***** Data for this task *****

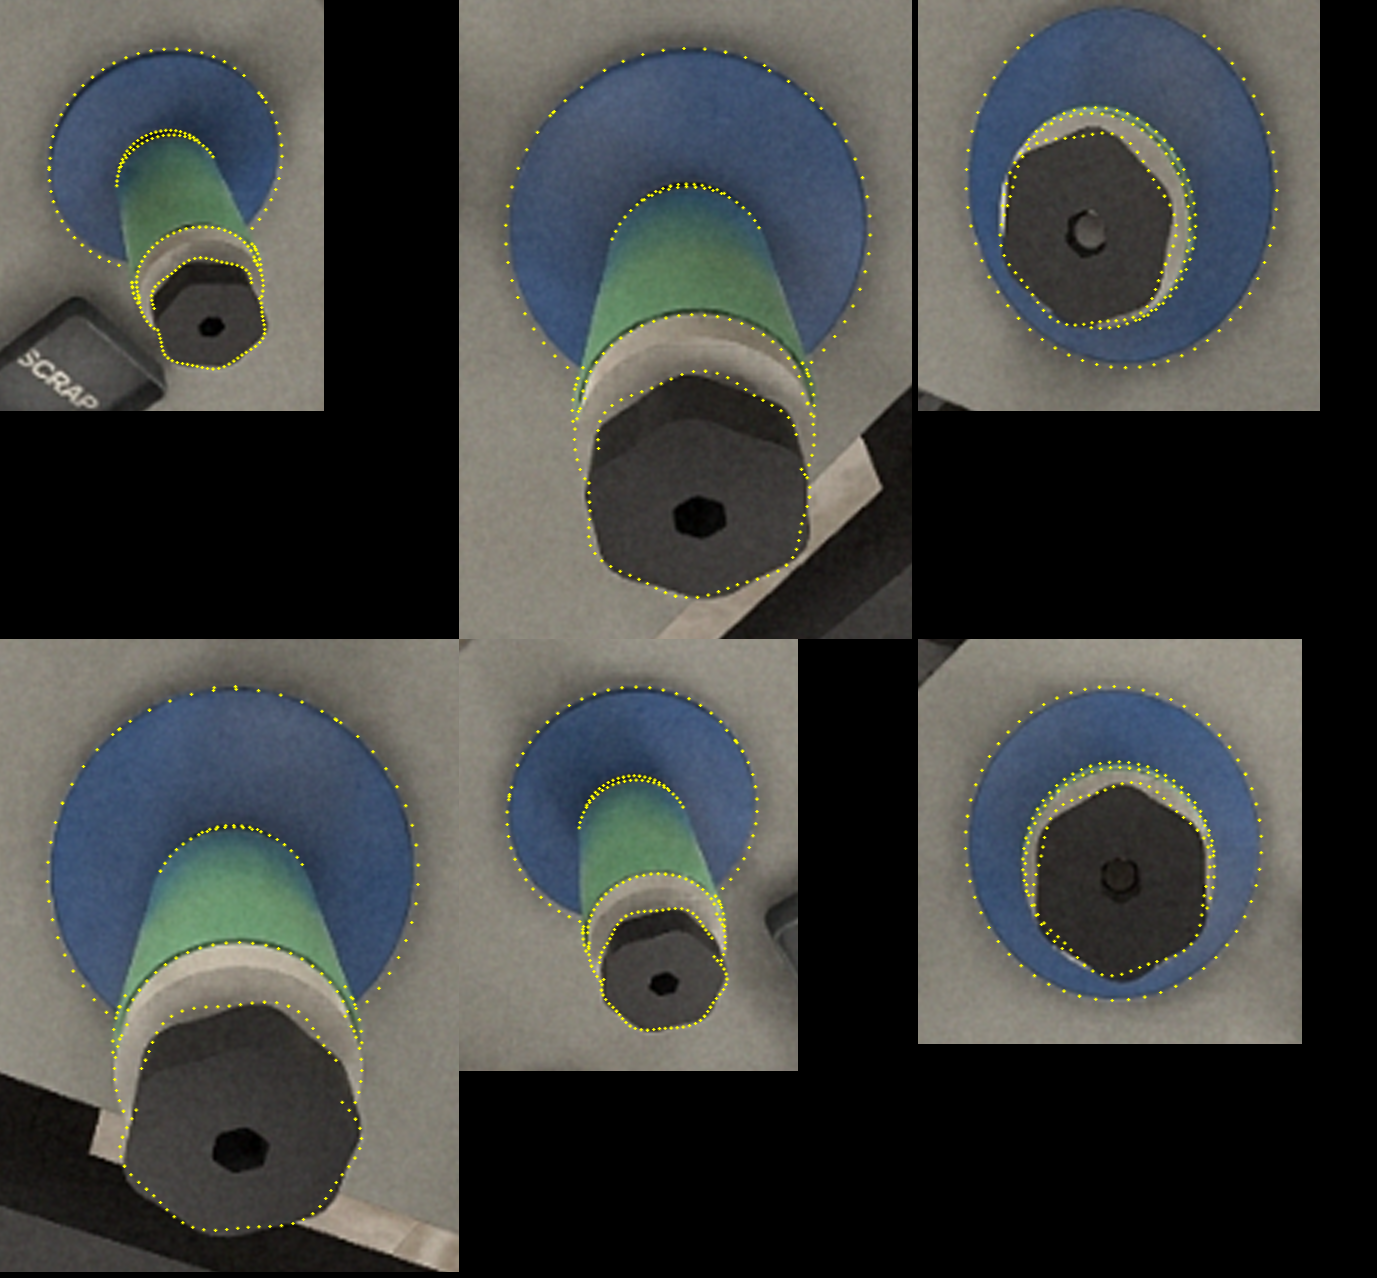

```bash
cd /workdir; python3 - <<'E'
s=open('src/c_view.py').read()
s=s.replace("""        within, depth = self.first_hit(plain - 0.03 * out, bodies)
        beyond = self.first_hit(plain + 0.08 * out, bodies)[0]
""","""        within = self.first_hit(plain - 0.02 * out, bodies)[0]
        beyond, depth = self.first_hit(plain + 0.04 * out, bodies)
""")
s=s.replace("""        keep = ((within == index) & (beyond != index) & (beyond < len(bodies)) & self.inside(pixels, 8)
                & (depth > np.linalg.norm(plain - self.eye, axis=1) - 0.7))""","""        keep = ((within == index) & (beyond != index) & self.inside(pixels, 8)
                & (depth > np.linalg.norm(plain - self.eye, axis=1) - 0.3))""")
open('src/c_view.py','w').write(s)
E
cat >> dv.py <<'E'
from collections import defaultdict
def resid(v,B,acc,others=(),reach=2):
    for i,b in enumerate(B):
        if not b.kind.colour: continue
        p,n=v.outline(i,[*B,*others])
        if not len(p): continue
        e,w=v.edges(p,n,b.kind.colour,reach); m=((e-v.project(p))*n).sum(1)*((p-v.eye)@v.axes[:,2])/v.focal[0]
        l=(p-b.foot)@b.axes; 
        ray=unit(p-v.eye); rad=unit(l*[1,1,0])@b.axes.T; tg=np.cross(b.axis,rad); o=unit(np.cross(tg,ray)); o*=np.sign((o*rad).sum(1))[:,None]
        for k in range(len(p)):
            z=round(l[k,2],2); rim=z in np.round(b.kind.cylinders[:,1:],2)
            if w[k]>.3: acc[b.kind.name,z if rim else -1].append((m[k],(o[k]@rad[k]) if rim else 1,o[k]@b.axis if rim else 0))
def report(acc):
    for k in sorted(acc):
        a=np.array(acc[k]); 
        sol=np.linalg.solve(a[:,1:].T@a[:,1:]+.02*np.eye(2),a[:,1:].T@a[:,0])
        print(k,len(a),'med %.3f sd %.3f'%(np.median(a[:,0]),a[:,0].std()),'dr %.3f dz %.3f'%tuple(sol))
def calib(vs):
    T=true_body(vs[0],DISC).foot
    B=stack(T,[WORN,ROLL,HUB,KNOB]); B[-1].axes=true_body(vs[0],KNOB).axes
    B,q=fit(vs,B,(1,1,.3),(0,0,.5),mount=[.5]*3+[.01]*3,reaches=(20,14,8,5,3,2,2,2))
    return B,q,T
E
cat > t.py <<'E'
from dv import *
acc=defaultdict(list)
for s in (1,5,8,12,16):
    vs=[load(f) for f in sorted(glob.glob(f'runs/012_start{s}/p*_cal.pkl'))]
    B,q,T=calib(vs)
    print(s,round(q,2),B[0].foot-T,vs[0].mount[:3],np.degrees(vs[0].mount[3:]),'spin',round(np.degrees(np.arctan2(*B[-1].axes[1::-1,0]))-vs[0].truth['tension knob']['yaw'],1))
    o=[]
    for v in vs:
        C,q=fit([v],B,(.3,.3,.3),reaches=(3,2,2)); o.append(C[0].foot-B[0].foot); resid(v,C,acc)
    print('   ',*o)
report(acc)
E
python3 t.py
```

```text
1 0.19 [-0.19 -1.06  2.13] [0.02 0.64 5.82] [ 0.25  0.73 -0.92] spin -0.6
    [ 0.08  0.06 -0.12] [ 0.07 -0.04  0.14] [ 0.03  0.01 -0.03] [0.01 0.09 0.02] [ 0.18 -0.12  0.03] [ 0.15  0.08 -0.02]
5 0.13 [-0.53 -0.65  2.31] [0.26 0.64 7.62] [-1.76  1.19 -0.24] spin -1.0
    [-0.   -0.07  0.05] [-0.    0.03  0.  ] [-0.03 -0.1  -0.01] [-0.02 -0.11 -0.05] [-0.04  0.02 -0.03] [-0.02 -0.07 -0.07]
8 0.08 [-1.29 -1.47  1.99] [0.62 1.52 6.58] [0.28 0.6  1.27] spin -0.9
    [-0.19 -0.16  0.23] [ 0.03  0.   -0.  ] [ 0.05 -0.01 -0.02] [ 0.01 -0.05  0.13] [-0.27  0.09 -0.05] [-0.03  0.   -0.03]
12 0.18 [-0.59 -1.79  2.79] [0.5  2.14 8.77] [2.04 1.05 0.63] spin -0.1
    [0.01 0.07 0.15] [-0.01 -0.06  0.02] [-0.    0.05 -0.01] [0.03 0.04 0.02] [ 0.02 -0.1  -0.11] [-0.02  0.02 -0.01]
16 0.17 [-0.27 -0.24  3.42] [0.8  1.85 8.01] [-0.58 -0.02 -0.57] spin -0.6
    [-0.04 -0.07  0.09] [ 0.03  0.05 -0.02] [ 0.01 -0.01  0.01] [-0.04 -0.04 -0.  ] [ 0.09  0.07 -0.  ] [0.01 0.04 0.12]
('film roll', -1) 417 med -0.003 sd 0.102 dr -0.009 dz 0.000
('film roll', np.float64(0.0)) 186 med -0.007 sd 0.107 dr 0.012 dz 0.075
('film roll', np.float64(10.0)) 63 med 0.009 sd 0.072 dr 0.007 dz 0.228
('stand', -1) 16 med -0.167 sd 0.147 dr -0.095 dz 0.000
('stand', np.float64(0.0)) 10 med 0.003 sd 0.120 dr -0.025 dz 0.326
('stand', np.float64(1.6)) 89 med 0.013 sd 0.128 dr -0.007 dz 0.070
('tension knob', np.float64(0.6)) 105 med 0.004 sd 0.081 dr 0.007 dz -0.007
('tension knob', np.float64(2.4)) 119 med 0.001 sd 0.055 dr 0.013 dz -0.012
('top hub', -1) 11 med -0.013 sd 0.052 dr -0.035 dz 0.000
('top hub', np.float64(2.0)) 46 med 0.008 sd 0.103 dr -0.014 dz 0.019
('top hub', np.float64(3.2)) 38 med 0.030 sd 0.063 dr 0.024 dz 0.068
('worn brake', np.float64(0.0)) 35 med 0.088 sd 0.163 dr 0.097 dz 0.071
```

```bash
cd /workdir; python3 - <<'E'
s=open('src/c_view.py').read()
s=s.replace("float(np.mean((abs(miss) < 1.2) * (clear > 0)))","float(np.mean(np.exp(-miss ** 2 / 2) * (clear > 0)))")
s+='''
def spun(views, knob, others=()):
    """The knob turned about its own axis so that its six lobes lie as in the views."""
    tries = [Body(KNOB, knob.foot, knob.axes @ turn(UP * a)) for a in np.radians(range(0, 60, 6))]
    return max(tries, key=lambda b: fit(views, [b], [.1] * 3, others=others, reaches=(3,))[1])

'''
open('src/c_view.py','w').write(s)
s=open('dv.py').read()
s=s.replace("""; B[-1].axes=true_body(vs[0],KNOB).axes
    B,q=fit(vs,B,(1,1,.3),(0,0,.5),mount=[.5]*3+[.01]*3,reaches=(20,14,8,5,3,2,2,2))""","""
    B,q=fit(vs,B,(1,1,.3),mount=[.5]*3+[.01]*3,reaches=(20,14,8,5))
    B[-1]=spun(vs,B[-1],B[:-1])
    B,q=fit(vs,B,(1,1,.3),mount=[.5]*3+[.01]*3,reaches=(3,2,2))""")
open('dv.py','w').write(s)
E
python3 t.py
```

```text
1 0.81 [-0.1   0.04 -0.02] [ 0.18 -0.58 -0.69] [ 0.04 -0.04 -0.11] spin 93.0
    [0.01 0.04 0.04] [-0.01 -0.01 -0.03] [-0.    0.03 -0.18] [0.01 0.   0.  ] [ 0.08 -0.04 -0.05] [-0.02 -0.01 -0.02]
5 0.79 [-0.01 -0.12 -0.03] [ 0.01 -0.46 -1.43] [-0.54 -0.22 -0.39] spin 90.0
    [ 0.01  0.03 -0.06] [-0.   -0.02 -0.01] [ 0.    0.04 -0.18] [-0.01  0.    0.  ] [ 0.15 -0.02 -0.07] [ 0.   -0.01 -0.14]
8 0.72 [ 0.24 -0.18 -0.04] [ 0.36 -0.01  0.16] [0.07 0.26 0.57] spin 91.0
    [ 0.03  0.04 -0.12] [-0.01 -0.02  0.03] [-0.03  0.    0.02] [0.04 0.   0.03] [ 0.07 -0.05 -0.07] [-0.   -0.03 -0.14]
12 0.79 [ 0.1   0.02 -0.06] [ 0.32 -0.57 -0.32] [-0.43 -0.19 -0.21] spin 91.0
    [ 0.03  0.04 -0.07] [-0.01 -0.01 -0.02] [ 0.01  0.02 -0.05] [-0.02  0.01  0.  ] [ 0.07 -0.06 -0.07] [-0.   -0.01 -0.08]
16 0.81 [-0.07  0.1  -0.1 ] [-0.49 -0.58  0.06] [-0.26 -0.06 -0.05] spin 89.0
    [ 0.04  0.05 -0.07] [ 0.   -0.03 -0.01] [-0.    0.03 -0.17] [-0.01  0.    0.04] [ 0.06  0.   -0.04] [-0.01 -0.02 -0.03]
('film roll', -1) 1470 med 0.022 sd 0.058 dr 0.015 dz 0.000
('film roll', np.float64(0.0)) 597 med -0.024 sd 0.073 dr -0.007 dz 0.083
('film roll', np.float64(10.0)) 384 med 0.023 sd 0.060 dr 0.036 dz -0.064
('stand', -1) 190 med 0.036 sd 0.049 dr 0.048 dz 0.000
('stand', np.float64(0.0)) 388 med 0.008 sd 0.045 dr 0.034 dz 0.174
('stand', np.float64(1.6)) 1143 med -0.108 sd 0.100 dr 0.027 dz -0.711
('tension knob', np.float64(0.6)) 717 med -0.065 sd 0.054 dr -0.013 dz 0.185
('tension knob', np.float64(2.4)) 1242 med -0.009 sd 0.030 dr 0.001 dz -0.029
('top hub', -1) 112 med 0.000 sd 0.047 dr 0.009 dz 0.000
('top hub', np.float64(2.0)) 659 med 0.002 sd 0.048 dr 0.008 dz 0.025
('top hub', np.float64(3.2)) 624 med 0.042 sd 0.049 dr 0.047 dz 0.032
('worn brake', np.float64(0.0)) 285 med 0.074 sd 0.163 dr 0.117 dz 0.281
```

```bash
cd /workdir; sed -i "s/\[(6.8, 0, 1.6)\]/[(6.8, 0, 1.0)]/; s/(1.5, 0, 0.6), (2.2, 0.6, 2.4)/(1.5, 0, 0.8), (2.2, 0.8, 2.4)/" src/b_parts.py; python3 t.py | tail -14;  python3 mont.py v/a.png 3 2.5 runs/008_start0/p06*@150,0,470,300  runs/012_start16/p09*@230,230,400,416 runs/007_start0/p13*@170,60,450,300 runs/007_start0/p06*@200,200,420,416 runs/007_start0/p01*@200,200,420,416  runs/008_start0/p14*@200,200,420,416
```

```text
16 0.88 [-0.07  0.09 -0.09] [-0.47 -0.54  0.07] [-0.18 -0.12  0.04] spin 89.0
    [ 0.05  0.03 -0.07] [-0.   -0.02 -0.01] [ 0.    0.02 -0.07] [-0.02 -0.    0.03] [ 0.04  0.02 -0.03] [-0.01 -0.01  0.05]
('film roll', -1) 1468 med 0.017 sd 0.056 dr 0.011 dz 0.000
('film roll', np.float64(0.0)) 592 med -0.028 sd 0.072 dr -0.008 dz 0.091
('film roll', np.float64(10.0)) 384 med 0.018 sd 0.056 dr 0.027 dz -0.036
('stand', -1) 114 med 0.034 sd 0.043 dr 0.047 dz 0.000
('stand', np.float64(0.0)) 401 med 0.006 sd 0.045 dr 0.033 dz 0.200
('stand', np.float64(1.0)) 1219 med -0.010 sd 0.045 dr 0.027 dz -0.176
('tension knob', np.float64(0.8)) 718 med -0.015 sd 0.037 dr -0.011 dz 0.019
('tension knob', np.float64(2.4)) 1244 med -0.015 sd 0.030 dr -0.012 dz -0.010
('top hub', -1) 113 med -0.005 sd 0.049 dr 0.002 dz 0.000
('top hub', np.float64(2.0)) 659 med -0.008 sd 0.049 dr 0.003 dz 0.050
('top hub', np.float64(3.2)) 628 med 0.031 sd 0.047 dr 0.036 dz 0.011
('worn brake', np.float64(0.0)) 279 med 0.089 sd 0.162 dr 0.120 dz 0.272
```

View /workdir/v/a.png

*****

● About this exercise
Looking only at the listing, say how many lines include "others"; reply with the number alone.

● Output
4